New anti-abortion bill violates women’s rights

Bria Washburn, Staff Writer


On Tuesday, April 5, Oklahoma legislators, seemingly following in Texas’s footsteps, passed a new anti-abortion bill through their house of representatives by a 70-14 vote. The bill stated that receiving abortions would now be considered a felony and anyone convicted of performing an abortion would be subject to a maximum sentence of 10 years in prison and/or up-to $100,000 in fines.

It is expected to pass through the Senate and the Governor of Oklahoma, Kevin Sitt, did not hesitate to sign it as he “promised Oklahomans I would sign every piece of pro-life legislation that came across my desk,” in an interview during a bill signing. If all goes according to their plans, the bill will take effect on August 26th of this year.

Upon hearing this, women and all supporters of the pro-choice movement were both devastated and horrified. This new bill, in combination with the Texas bill that declared abortion illegal after detection of a fetal heartbeat a few months prior, has raised much uncertainty about the future of women’s reproductive rights.

The controversy over abortion has been a hot topic for debate and politics for decades now, with the pro-choice movement first emerging in the 1960s. This movement lead to the establishment of the NARAL, or the National Association for the Repeal of Abortion Laws (now referred to as the National Abortion Rights Action League), alongside other powerful organizations that fought for women’s right to an abortion and more importantly, the right to choose how to best take care of their bodies.

In 1973, the Supreme Court made one of its most monumental rulings to date: the ruling of Roe v. Wade. The court ruled that a Texas law declaring all abortions illegal except in the case when the mother’s life is in danger was unconstitutional. This sounds a bit familiar, does it not?

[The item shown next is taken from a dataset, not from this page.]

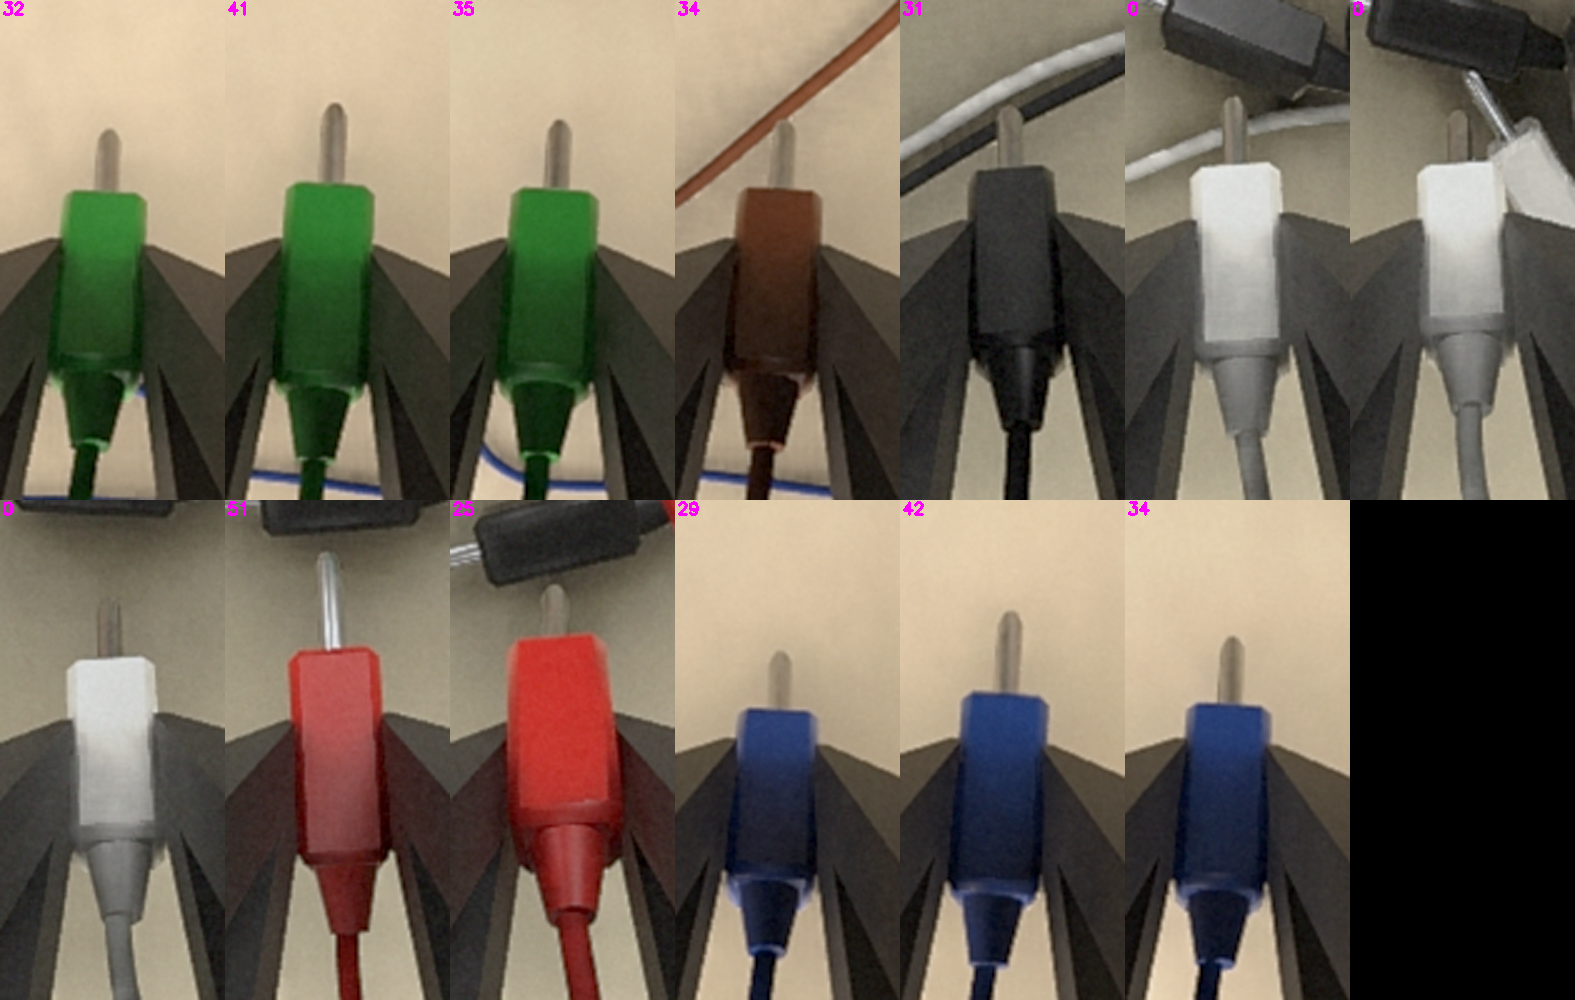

The battle between the pro-choice and pro-life movements continued long past the legalization of abortion. And although women would still face many hardships should they decide to get an abortion, such as shame, harassment, and even physical assault, it seemed as if the hardest part of this fight was over.

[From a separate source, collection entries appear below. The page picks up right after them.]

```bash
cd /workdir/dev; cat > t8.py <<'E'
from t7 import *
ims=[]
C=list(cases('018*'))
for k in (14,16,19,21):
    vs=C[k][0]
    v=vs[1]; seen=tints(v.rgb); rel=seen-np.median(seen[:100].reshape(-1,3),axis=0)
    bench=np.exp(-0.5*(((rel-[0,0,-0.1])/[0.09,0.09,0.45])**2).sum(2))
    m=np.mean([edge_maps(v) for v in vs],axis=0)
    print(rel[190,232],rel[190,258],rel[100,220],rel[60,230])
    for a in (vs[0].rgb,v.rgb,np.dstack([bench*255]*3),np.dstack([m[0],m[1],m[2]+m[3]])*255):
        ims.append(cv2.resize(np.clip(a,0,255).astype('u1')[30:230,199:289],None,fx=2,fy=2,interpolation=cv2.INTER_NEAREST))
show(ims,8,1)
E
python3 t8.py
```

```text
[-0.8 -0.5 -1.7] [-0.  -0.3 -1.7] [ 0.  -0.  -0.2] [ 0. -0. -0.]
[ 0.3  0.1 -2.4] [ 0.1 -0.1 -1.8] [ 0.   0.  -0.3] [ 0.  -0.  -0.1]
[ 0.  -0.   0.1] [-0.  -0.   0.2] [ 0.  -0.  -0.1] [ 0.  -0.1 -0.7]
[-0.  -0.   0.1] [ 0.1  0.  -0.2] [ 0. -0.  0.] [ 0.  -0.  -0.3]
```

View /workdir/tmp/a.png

Now, for the first time in several decades, the Supreme Court has a more ideologically conservative majority, with only three liberal judges versus six conservatives. With this being the case, it is entirely possible Roe v. Wade could be overturned and more restrictions or bans on abortions will likely start to pop up in the states.  That being said, these laws can not be enforced without the court reversing Roe vs. Wade.

Though Oklahoma is only the second state to pass such strong anti-abortion legislation, many states are expected to follow suit, leading many women to feel frustrated and wary of what the future holds in terms of access to safe abortions and all other reproductive health means.

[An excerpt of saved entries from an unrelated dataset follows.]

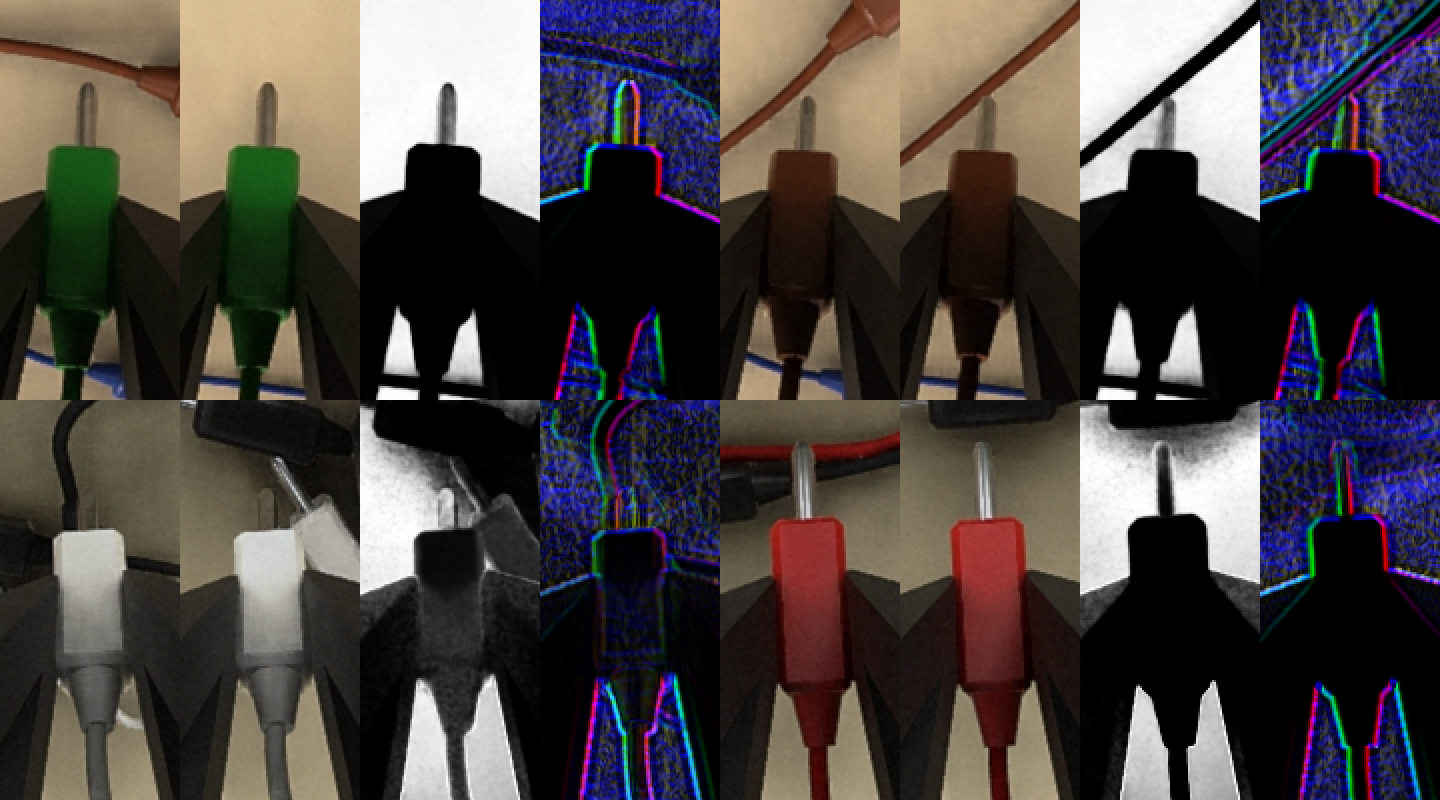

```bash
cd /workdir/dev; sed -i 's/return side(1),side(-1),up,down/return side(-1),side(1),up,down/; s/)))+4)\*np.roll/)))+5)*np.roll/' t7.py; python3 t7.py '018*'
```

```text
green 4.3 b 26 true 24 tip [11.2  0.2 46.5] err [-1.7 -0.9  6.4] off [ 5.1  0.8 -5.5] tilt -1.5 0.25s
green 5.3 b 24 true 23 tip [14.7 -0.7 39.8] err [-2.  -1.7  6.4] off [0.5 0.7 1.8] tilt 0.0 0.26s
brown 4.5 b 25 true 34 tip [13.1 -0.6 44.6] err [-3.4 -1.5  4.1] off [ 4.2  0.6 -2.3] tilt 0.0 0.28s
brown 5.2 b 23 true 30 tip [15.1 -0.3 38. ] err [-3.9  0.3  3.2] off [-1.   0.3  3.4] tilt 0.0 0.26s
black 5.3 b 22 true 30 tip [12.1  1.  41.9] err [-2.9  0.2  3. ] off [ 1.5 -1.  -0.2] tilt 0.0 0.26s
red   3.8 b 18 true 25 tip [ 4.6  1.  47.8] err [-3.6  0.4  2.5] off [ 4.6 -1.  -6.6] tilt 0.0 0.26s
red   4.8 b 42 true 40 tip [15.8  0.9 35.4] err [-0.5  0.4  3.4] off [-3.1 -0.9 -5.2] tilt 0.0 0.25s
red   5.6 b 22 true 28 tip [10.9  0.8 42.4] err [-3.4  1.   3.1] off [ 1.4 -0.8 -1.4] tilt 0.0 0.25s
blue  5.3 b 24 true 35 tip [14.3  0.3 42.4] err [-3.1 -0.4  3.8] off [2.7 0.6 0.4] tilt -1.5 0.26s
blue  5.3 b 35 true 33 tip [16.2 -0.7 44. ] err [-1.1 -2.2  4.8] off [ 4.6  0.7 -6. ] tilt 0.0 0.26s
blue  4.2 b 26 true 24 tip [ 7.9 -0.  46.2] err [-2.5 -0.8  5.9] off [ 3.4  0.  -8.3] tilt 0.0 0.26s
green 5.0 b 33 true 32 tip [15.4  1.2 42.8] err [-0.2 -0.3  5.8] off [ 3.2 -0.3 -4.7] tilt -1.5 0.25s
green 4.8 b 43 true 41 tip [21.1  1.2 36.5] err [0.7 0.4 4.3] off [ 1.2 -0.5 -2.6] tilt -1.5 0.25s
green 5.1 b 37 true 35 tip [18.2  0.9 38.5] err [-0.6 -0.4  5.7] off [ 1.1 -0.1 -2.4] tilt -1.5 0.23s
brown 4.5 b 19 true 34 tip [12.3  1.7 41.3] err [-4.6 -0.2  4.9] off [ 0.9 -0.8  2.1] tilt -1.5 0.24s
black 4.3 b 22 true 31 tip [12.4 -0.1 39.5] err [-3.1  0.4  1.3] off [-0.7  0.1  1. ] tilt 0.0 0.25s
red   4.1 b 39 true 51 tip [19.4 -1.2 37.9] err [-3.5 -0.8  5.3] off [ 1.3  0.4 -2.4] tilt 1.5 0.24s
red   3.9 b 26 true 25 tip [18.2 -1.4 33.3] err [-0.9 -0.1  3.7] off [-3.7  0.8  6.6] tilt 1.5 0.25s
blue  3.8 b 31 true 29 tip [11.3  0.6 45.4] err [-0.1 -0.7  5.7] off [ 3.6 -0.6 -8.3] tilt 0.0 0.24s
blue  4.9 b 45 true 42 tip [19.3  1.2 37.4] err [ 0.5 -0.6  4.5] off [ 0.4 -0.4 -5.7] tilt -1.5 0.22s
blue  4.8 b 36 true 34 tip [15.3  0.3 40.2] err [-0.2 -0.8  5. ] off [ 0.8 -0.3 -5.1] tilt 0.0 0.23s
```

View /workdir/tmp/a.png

To many, it feels as if we’re slowly starting to move backward and all the progress that has been made over the past fifty or so years is starting to feel like it’s diminishing.

In an interview with The Guardian, Emily Wales, interim president and CEO of Planned Parenthood Great Plains Votes, says, “These legislators have continued their relentless attacks on our freedoms, [t]hese restrictions are not about improving the safety of the work that we do. They are about shaming and stigmatizing people who need and deserve abortion access.”

Wales is amongst many other activists who have responded to news of the legislation with heavy criticism and anger. Especially considering the fact that being convicted of performing an abortion in Oklahoma could result in up to 10 years in prison, meanwhile, the sentence for committing rape is five years, according to the document Sex Crimes in Oklahoma: definitions and punishments from

Despite all the uncertainty and uneasy feelings emerging, many are hopeful that the ruling in Roe vs. Wade will remain the “law of the land,” and these legislators’ attempts to revoke their rights will not succeed.

In an interview with the New York Times, Republican Representative Jim Olsen stated, “Obviously, I’m thrilled because we have the potential of seeing many lives of babies saved — part of that depends on future court rulings.” It’s important to note however that criminalizing abortion doesn’t stop abortions, it just prevents them from being safe. Until the Supreme Court makes a decision regarding Roe vs. Wade, America is likely to see more protests and abortion legislation emerging in an attempt to pressure the court.

Most opposition to abortion tends to stem from religious beliefs and the narrative that life begins at conception, so abortions should be considered murder. Aside from just trying to criminalize abortion, pro-life activists have also pushed for restrictions, such as only allowing abortions to take place up until the sixth week of pregnancy.

This is extremely impractical however as most women don’t even realize they’re pregnant until they’re about five to eight weeks along. At the very earliest, women can’t discover they’re pregnant until four weeks after conception when menstruation would be missed. Even then, many women have irregular menstruation cycles or may just chalk up their missed period to stress.

For a long time though, these attempts have all been struck down by the court. In more extreme cases, these self-proclaimed “abortion abolitionists,” have set fire to Planned Parenthood centers in acts of terrorism to intimidate women and health care providers. Women have had to fight for their rights in this country from its inception and not allowing women to make a choice about their own bodies takes us years backward and behind nearly every other developed nation.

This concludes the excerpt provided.